Molecular magnets (MMs) are organic polyradicals that have a high-spin ground state in the absence of an applied magnetic field.1,2 They can be used as building blocks to create novel, light-weight, and tunable magnetic materials, an alternative to conventional dense metallic or metal oxide magnets. MMs are also of interest in the context of quantum computing and quantum information storage.3–5 Since the 1990's much attention has been given to the design and study of organometallic complexes containing d- and f-block elements—including terbium, manganese, chromium, nickel, and copper—whose electronic structure (and consequent magnetic properties) make them suitable candidates for use in magnetic materials.6 Suitable candidates for magnetic applications should have one or more unpaired, weakly interacting electrons. Here, we limit ourselves to systems containing only two unpaired electrons (diradicals).7–11 Electronic configurations that can be generated for two electrons in two orbitals are shown in Fig. 1.
image file: c7cp07356a-f1.tif
Fig. 1 Wave functions of diradicals that are eigenfunctions of S2 (only configurations with positive spin projections are shown). Wave function (i) corresponds to the high-spin Ms = 1 triplet state. Wave functions (ii)–(v) correspond to the low-spin states: Ms = 0 singlets and triplets. Note that all Ms = 0 configurations can be formally generated by a spin-flipping excitation of one electron from the high-spin Ms = 1 configuration. The character of the wave functions (i.e., covalent versus ionic) depends on the nature of molecular orbitals ϕ1 and ϕ2 and the value of λ.
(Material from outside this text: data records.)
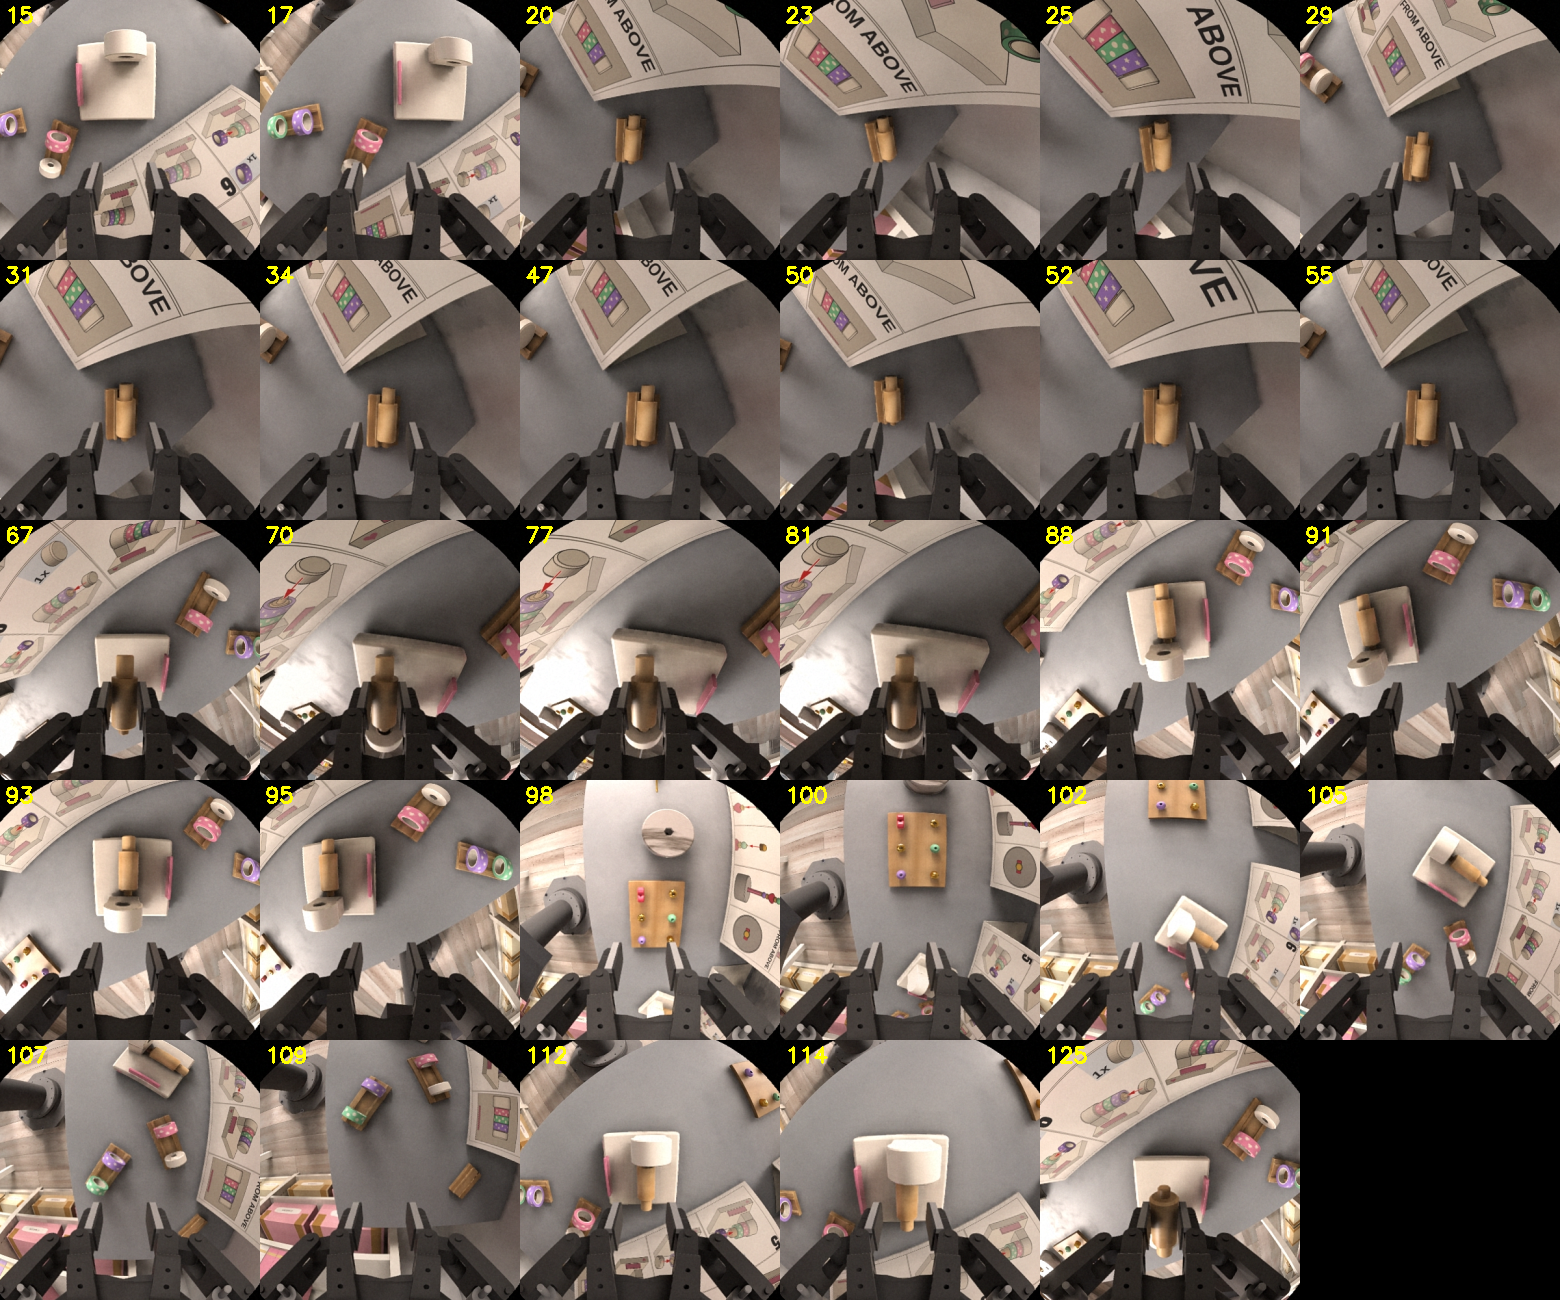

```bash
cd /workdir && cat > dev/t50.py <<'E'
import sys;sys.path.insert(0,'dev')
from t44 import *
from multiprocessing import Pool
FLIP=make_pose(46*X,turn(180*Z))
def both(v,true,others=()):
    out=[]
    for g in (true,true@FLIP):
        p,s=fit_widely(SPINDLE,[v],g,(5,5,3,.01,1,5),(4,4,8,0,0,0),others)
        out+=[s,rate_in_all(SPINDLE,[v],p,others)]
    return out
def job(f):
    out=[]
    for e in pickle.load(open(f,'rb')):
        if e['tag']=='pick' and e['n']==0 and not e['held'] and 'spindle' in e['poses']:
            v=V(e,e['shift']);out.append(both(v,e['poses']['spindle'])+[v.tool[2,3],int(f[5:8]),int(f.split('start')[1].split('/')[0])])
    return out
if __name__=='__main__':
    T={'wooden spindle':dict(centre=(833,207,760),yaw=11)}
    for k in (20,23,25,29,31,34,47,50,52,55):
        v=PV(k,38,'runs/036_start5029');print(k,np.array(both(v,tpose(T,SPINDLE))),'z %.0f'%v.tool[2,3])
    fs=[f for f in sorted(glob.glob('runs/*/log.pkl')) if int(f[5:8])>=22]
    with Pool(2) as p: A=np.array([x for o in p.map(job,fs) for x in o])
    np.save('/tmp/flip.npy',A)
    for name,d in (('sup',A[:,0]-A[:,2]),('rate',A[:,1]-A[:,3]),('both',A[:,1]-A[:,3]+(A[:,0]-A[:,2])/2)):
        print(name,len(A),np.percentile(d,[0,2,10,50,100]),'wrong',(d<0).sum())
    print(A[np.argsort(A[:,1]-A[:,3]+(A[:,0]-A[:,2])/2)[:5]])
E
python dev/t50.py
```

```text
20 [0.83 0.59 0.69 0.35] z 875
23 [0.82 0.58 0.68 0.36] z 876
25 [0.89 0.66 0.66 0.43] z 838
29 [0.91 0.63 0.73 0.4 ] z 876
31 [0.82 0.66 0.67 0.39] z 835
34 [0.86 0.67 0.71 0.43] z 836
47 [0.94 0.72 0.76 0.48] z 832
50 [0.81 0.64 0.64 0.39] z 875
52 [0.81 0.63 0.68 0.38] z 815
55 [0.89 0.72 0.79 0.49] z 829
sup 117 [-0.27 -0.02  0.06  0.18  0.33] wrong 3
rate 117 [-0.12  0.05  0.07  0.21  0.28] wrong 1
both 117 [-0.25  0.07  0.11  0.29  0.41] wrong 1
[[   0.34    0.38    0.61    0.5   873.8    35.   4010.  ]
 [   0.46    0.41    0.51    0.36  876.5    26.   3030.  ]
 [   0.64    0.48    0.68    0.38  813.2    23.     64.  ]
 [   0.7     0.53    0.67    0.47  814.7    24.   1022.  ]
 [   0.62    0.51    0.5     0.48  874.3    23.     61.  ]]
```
The triplet state of a diradical can be represented by either a single Slater determinant (high-spin Ms = 1 configuration (i)) or by a linear configuration of two Ms = 0 determinants with equal weights (configuration (ii)). Configurations (iii)–(v) give rise to three singlet states. The energy gaps, relative state ordering, and relative weights of the Slater determinants (i.e., coefficients λ) depend on the nature and energy separation of the respective frontier molecular orbitals (MOs) ϕ1 and ϕ2. The character of the MOs also determines the character of the wave function, e.g., whether it is predominantly covalent (i.e., two electrons residing on different parts of a molecule) or ionic. Detailed analysis of different types of diradical electronic structure can be found in classic papers.7,8 In the context of MMs, the two states of interest are the lowest singlet and triplet states. In systems like binuclear copper complexes, one expects these two states to have covalent wave functions in which the unpaired electrons are localized on the two metal centers:

Ψs,t(1,2) ∼ [ϕCu1(1)ϕCu2(2) ± ϕCu2(1)ϕCu1(2)] × [α(1)β(2) ∓ β(1)α(2)](1)
with little-to-no contributions from ionic configurations
[ϕCu1(1)ϕCu1(2) + ϕCu2(1)ϕCu2(2)] × [α(1)β(2) − β(1)α(2)](2)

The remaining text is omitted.